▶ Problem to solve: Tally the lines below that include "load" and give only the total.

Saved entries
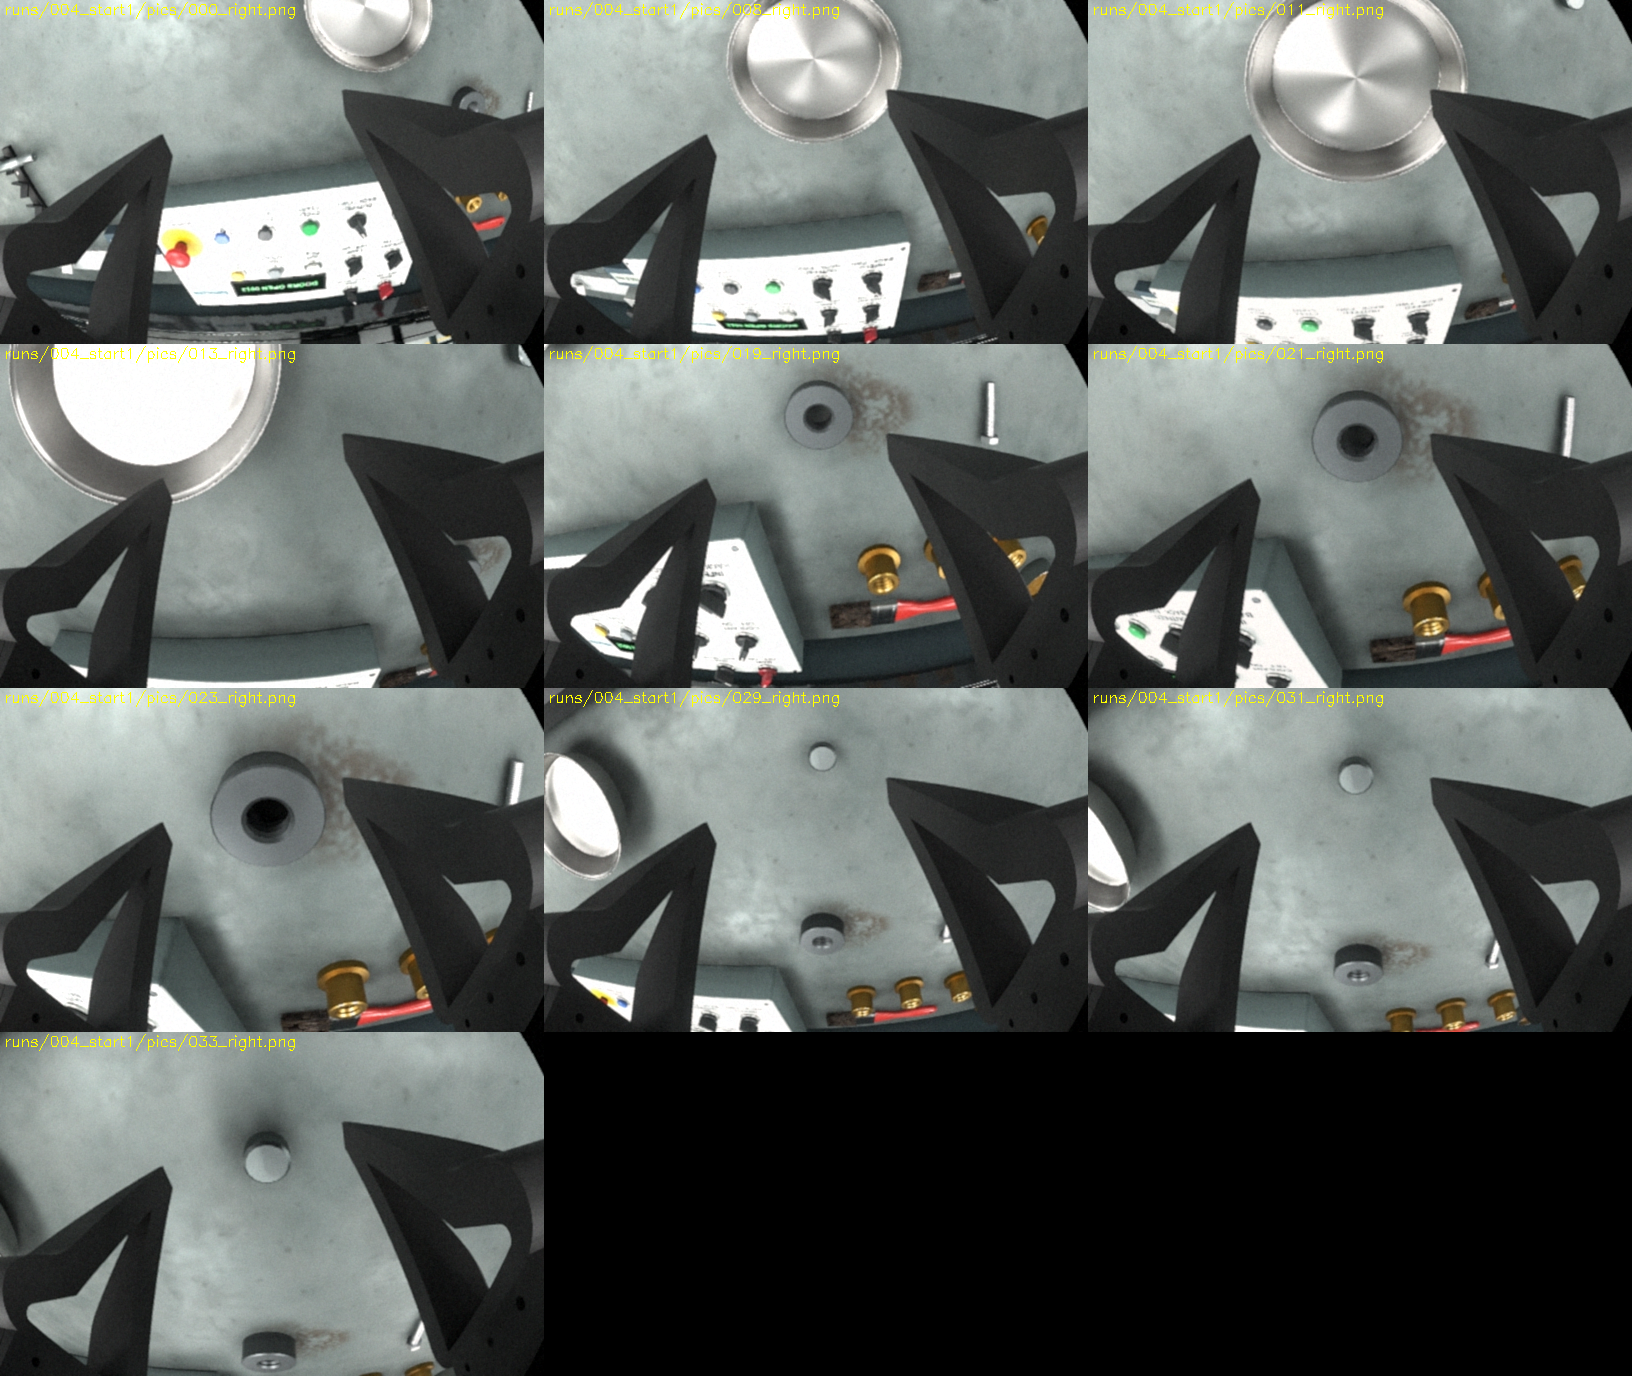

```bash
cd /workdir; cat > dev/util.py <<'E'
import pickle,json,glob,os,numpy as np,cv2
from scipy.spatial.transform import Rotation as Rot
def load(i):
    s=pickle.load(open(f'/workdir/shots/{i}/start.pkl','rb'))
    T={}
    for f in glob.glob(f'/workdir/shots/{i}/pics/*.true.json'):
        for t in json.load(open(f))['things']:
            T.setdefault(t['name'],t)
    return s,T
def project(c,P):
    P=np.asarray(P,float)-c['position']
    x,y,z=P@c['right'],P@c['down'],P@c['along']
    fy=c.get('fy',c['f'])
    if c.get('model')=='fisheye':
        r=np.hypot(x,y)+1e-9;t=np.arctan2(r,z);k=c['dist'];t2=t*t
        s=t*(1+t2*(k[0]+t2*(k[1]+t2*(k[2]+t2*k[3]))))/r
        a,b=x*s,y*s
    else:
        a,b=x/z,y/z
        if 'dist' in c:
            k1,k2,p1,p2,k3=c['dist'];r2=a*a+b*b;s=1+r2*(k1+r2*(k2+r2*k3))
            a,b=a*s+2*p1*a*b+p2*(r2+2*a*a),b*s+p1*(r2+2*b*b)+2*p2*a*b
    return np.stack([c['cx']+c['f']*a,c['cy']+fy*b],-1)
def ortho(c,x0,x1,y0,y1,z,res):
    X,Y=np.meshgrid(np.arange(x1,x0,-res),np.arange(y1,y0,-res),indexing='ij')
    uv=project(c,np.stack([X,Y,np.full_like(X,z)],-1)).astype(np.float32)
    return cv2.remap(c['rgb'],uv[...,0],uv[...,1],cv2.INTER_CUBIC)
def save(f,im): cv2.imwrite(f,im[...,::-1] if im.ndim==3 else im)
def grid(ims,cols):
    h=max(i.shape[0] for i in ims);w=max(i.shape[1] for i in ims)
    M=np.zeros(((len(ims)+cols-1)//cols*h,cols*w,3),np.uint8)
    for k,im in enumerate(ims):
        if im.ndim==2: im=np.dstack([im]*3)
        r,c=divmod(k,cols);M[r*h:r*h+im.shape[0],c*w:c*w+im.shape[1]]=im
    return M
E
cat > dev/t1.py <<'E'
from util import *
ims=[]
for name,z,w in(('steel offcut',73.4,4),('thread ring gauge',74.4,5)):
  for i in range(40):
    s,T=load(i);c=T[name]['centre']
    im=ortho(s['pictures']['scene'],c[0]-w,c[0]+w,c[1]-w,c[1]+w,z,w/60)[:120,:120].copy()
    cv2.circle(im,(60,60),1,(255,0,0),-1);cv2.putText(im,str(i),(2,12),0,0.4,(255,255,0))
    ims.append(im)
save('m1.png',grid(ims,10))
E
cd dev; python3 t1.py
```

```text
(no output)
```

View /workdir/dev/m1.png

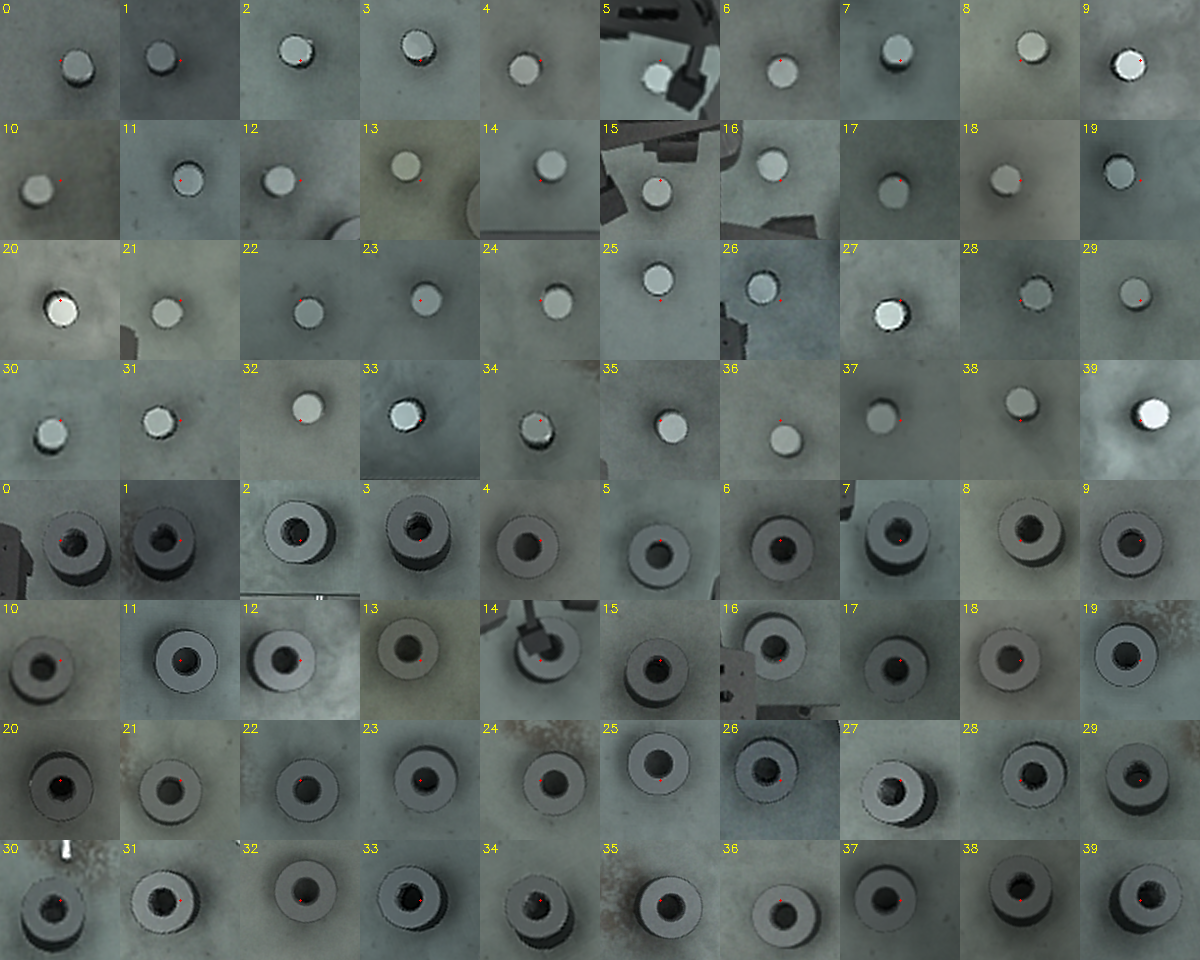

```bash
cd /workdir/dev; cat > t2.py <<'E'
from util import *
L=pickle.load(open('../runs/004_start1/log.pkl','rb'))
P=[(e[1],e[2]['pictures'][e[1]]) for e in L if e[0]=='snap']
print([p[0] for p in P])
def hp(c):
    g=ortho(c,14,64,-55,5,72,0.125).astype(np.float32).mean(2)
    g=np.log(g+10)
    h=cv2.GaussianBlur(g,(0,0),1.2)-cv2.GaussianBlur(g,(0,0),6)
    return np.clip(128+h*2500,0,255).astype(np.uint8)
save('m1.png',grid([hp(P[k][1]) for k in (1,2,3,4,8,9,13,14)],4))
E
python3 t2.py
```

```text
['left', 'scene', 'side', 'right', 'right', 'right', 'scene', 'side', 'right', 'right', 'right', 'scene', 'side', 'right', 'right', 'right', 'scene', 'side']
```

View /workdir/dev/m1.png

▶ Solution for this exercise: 5